When turned on, lights will produce smoother shadows at the expense of longer render time. When turned off, the values for Light sampling, Adaptive threshold, and Adaptive sampling will be locked.
Amount of samples being taken for each pixel. Increasing this value will produce smoother light and shadows at the expense of longer render time.
Adaptive sampling can be used to speed up the render time. Typical values for adaptive sampling threshold are in the 0.001 – 0.01 range; starting at 0.005 for the effect to be noticeable. Higher values allow more errors which in turn requires fewer samples; resulting in the image being rendered faster.
Typically, this value should be set to 1 to enable faster rendering. If set to 0, the graphics engine uses an outdated sampling solution which will make rendering take longer. The zero option only remains for backward compatibility reasons.
When turned on, reflections will be "dispersed" and may become fuzzy. The fuzziness is also controlled by the reflection sharpness of the surface material, which may be controlled in the Material Lab if it is a texture that has applied from the Material Explorer. When glossy effects are turned off, all reflections will be perfectly sharp, i.e. non-fuzzy. Having this turned on usually implies longer render time.
Increasing this value will generate less noisy reflections in the final image. It will only affect surfaces that have a material with reflection sharpness below 1.
Denoising can be used to reduce the noise (which can occur from lower sample sizes) in the final image at the expense of longer render time and possibly loss of detail. When a Rectangular area light has been used, or when "Use Area Light" is checked for a Florescent ceiling from the Lights extension , turning denoising on is recommended.
A larger radius will increase the effect of the denoising since the graphics engine will analyze more samples to remove noise. This will result in longer render time but possibly higher quality images.
If set to a higher value, the denoiser will smooth more details in the image, resulting in an image with less noise. The expense of increasing the strength is a loss of details in the original image.
Global illumination settings are only available when Natural light or 360° with natural light is set in Render Mode.
When Global illumination (GI) is turned on, the graphics engine will try to simulate indirect lighting, i.e. light that bounces off the surfaces in the scene. This is a critical feature for producing photo-realistic images.
The process of calculating indirect lighting is divided into two steps:
- Produce a GI estimate.
- Produce a GI cache.
Increase this value to improve the quality of the first GI estimate. Generally though, there is no need to change this value.
Hemisphere sampling rate
Increase this value to improve the accuracy of each individual GI sample at the expense of longer render time.
Increasing this value will produce a smoother indirect lighting but it also means that more details will be lost.
Number of passes
By increasing this value, a larger number of GI samples will be created, resulting in a more accurate GI signal. Increasing this value also results in longer render time.

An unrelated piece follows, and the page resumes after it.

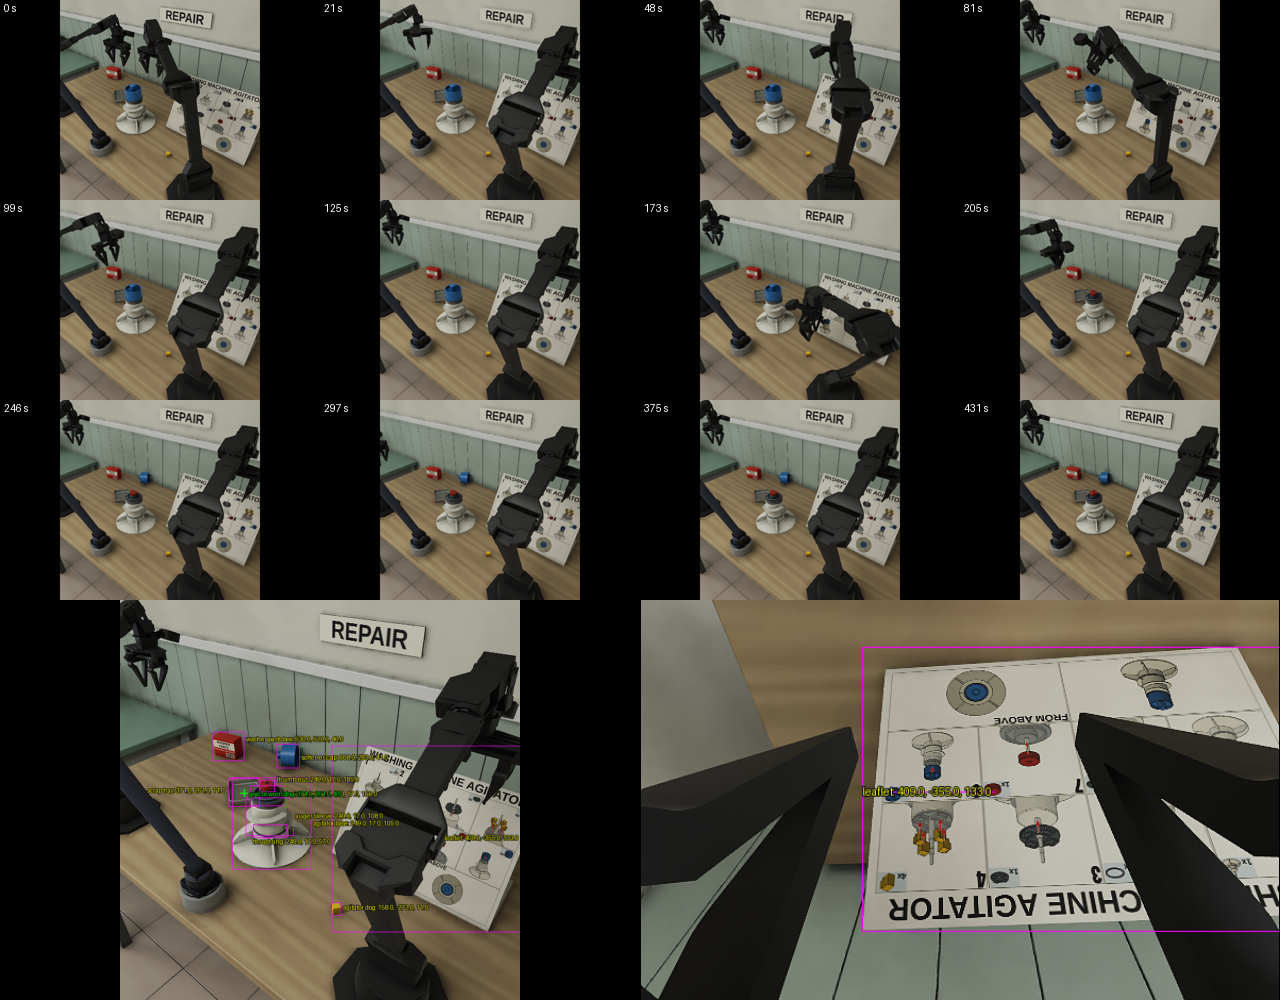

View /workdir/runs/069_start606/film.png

Decrease to improve the quality of the GI cache at the expense of longer render time. The impact on the render time is quite high. Generally, it is good to avoid editing this value but it could be useful for specific rendering scenarios. If you are decreasing this value, make sure that “Hemisphere sampling rate” is increased, otherwise there is a great risk of introducing GI errors in the rendering.
Enable/disable the high precision computation mode for the GI cache. If enabled, small geometric details are automatically detected and captured by the GI calculation. For instance, this helps when rendering fine geometry variations like cabinet gaps, tile edges, window frames etc. Its impact on render time depends on the scene but is usually fairly low.